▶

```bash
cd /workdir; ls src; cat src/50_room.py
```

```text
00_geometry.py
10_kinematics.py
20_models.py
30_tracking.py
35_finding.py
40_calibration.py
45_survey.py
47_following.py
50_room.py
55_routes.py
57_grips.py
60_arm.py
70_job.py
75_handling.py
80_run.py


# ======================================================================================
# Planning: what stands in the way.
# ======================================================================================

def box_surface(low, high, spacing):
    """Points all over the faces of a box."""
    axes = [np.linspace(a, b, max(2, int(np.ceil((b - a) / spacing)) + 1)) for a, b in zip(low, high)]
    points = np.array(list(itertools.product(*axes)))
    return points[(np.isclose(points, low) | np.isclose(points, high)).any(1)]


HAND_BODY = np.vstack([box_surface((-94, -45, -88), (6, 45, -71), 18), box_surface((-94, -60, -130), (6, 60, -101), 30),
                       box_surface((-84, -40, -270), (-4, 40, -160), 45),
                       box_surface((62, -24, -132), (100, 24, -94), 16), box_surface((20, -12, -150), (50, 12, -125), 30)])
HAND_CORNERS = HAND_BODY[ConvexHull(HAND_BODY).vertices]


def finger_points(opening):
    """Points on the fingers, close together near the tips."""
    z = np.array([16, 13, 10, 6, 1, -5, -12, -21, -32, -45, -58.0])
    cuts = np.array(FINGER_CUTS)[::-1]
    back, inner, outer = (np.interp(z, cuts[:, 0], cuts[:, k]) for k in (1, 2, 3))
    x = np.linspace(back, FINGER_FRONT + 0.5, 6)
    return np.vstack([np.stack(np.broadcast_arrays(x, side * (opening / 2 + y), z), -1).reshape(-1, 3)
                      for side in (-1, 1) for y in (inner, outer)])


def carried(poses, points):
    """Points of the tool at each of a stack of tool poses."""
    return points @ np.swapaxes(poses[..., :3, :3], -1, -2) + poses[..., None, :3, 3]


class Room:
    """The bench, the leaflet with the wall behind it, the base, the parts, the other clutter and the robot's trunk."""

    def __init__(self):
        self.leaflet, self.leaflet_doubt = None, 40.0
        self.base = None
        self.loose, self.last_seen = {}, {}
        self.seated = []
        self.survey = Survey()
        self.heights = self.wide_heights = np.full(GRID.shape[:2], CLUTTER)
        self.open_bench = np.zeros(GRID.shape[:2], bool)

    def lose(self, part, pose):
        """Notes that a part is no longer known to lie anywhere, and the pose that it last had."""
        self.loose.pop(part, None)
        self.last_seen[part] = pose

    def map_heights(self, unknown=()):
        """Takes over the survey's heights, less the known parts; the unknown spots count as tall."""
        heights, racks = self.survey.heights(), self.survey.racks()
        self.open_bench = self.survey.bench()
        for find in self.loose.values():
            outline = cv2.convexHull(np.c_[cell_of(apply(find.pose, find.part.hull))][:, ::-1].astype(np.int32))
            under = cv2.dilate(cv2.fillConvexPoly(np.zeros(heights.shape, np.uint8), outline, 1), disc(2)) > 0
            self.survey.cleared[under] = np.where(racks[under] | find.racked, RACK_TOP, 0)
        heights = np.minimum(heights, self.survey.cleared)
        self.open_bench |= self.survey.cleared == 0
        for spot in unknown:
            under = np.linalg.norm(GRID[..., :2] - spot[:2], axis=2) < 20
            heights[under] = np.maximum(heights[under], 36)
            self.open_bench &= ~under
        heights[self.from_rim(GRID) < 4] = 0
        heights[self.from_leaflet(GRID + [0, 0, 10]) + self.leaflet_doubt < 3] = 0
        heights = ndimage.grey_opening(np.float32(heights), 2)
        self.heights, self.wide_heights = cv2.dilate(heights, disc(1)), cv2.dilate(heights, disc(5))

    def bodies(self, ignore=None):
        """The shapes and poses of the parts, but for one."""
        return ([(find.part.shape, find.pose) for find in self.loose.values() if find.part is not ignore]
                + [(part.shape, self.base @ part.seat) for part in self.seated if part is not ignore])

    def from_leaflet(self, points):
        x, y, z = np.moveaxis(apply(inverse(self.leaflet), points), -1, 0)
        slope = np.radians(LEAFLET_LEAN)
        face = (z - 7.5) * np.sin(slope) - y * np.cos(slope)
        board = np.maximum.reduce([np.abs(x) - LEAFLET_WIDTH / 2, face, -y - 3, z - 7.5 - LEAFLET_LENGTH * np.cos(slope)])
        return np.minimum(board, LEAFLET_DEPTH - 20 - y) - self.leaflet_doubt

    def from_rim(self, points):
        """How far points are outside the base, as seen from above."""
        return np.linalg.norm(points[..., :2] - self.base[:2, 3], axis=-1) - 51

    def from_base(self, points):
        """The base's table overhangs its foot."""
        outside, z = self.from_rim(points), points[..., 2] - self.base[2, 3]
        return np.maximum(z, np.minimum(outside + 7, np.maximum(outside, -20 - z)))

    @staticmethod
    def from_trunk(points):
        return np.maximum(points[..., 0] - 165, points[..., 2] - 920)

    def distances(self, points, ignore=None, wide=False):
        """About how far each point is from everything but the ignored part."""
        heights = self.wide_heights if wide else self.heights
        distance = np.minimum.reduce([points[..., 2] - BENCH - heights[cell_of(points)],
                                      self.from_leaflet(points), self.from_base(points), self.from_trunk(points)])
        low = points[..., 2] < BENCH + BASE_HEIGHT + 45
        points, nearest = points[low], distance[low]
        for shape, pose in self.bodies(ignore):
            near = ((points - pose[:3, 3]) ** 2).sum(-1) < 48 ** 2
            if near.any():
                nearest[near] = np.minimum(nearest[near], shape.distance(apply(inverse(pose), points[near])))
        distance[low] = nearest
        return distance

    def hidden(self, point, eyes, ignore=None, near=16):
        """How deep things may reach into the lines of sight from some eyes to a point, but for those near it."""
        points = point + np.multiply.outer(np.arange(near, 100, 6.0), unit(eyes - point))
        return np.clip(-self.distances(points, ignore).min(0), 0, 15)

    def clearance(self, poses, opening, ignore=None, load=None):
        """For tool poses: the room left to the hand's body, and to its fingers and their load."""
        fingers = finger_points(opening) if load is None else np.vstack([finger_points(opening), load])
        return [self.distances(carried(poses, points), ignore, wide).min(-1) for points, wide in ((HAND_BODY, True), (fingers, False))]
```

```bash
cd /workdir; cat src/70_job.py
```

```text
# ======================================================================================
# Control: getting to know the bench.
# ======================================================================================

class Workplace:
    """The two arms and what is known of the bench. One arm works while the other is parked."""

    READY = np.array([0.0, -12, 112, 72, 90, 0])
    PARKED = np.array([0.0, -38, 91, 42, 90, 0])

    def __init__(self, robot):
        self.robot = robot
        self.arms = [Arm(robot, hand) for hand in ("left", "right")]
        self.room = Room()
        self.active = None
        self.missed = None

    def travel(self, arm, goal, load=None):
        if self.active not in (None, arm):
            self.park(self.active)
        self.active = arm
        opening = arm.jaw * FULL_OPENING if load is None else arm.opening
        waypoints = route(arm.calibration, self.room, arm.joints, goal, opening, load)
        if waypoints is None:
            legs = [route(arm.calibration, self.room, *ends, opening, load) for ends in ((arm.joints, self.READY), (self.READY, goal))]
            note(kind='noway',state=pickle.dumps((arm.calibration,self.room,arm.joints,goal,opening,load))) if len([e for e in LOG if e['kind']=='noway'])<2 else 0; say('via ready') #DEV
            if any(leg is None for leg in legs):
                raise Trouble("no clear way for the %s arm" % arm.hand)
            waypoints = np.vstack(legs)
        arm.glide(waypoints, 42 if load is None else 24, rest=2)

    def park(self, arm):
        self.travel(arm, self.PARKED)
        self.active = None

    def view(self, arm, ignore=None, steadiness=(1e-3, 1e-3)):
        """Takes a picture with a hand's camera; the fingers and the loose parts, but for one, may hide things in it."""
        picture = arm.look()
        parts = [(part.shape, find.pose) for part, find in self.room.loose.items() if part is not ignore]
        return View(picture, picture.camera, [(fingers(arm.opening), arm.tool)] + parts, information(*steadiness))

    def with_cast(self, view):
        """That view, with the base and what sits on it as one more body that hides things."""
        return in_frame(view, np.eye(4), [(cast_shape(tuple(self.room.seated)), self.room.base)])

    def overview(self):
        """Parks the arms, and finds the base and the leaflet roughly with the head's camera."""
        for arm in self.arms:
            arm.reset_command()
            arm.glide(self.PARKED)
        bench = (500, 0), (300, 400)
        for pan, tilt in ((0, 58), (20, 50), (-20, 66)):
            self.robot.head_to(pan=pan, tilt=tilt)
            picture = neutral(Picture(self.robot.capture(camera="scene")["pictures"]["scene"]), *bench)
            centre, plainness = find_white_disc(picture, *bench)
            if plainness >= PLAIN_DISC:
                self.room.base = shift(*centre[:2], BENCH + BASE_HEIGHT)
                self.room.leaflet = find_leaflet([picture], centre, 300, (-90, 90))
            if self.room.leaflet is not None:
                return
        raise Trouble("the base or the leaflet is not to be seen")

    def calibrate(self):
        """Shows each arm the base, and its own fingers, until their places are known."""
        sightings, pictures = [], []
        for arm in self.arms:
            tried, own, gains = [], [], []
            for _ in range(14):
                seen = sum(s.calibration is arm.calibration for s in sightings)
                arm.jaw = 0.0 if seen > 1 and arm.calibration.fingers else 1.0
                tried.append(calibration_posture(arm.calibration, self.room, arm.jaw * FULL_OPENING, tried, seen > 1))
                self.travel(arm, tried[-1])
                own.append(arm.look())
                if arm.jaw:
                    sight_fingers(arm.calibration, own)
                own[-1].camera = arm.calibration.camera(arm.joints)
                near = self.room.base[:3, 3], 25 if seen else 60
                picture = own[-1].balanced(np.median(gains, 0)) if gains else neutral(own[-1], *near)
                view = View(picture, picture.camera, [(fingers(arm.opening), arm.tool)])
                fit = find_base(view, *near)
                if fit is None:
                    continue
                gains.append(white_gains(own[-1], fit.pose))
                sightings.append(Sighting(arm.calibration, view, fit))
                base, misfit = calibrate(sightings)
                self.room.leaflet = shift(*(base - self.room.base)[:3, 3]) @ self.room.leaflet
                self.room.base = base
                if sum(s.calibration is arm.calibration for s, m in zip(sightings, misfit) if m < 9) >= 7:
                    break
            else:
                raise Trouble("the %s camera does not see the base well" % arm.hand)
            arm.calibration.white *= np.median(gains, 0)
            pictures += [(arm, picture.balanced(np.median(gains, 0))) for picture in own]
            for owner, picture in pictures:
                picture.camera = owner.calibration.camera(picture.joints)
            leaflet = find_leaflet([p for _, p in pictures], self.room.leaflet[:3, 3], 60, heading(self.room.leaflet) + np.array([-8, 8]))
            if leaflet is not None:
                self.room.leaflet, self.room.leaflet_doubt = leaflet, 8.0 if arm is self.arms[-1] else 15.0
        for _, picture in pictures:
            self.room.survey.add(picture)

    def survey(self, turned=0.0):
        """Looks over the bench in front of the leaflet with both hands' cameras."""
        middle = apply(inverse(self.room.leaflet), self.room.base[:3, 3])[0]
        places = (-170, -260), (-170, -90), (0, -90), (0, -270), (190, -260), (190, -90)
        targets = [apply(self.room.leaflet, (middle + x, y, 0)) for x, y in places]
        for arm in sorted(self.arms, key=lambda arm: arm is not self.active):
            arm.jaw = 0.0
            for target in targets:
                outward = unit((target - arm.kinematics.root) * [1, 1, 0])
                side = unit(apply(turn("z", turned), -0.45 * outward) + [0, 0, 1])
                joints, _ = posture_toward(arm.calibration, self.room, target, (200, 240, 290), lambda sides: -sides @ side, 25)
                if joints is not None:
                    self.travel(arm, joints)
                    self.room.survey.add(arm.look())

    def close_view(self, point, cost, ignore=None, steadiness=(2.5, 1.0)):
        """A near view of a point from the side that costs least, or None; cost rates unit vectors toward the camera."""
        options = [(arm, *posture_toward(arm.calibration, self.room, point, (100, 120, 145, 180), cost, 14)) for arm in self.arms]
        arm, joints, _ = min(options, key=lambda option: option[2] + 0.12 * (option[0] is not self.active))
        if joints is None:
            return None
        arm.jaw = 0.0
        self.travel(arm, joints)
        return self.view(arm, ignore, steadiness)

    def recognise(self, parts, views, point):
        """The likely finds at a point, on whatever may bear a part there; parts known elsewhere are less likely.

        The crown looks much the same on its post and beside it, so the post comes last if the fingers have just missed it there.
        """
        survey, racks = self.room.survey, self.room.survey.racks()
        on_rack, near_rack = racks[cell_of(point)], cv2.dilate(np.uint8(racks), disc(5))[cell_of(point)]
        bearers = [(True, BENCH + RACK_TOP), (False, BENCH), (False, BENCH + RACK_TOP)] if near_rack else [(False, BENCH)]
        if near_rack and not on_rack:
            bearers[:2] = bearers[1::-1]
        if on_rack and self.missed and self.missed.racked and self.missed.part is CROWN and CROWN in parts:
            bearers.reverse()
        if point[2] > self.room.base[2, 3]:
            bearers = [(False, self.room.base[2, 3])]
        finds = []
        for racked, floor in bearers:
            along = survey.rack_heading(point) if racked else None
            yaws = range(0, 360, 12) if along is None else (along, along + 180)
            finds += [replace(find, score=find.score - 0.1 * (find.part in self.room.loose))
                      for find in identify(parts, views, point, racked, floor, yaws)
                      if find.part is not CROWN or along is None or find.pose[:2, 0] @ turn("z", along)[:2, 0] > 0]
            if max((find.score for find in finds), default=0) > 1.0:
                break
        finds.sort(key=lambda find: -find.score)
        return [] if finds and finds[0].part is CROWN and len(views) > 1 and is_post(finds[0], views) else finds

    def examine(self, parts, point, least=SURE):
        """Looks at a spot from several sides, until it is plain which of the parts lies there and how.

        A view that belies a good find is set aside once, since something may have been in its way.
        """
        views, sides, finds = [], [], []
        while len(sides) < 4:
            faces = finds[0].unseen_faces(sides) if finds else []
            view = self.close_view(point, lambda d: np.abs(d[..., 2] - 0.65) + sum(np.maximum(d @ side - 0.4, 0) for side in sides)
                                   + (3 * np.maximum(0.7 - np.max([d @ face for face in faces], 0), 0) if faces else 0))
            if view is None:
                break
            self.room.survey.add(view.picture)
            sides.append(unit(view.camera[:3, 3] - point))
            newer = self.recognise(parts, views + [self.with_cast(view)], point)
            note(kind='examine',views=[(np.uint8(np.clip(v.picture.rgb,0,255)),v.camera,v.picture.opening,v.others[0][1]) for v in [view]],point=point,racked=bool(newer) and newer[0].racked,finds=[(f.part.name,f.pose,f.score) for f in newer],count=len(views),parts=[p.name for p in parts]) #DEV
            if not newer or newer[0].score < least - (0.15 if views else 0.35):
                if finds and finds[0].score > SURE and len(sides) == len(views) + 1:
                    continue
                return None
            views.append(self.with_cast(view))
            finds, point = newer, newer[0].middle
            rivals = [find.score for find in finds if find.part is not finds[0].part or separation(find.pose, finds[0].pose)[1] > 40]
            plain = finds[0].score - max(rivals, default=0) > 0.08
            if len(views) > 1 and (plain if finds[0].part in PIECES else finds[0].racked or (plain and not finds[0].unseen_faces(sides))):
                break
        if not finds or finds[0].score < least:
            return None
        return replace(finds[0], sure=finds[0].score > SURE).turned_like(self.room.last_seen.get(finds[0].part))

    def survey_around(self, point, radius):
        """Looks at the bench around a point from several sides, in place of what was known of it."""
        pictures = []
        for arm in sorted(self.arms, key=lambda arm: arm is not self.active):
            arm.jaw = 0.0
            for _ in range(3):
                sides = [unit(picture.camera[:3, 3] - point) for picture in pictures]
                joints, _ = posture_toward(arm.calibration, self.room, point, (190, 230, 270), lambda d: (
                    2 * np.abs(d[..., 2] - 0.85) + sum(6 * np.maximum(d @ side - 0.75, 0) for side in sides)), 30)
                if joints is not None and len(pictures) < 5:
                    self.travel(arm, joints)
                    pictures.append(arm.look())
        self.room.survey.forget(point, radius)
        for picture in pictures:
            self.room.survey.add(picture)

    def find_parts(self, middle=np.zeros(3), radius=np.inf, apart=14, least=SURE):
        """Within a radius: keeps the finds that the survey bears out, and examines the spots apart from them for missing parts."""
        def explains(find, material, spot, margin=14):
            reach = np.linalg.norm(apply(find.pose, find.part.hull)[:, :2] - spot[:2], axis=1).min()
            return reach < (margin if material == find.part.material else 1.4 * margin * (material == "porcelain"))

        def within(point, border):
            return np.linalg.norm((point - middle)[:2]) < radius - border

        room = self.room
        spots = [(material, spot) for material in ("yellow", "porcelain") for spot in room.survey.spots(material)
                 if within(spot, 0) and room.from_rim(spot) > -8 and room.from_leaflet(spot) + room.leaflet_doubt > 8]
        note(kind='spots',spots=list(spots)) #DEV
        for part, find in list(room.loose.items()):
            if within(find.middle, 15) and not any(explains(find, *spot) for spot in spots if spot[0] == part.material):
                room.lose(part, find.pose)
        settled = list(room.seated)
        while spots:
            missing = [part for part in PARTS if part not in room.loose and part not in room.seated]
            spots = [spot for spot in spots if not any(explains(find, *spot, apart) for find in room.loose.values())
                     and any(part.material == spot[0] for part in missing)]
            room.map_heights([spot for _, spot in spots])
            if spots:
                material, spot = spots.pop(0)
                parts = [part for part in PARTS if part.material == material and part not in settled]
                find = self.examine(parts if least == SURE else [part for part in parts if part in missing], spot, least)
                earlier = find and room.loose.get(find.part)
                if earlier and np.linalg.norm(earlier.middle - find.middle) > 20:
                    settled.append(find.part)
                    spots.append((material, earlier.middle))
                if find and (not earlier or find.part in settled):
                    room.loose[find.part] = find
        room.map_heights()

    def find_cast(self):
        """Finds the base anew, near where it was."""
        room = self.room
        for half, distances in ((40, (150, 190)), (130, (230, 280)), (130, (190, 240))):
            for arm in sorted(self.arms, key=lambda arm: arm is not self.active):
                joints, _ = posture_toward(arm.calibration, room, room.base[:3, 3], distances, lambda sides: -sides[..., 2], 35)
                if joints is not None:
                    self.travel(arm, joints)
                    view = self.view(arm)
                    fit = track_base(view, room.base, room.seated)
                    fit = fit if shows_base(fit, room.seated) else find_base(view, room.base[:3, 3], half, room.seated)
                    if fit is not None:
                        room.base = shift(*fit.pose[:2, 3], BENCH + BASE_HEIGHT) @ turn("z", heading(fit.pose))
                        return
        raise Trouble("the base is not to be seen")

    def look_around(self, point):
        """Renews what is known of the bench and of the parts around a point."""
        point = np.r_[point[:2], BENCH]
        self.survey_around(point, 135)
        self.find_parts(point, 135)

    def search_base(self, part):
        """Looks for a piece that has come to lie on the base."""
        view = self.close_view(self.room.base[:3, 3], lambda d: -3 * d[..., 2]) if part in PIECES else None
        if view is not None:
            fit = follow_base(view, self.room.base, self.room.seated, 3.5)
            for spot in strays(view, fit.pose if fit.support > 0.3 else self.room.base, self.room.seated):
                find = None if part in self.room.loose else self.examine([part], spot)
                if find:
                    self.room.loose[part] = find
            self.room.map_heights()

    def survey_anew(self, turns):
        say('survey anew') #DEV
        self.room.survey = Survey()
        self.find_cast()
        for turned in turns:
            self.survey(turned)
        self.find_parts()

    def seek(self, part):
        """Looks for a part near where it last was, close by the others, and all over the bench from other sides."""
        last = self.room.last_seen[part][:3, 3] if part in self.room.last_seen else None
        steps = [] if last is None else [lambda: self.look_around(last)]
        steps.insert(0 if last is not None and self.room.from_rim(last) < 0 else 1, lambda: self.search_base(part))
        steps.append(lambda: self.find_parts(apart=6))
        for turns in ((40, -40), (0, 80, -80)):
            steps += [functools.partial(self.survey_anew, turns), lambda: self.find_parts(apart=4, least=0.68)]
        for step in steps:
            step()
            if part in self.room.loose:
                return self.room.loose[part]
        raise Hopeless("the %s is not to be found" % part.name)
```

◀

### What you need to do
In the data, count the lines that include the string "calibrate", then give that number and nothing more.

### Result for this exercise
2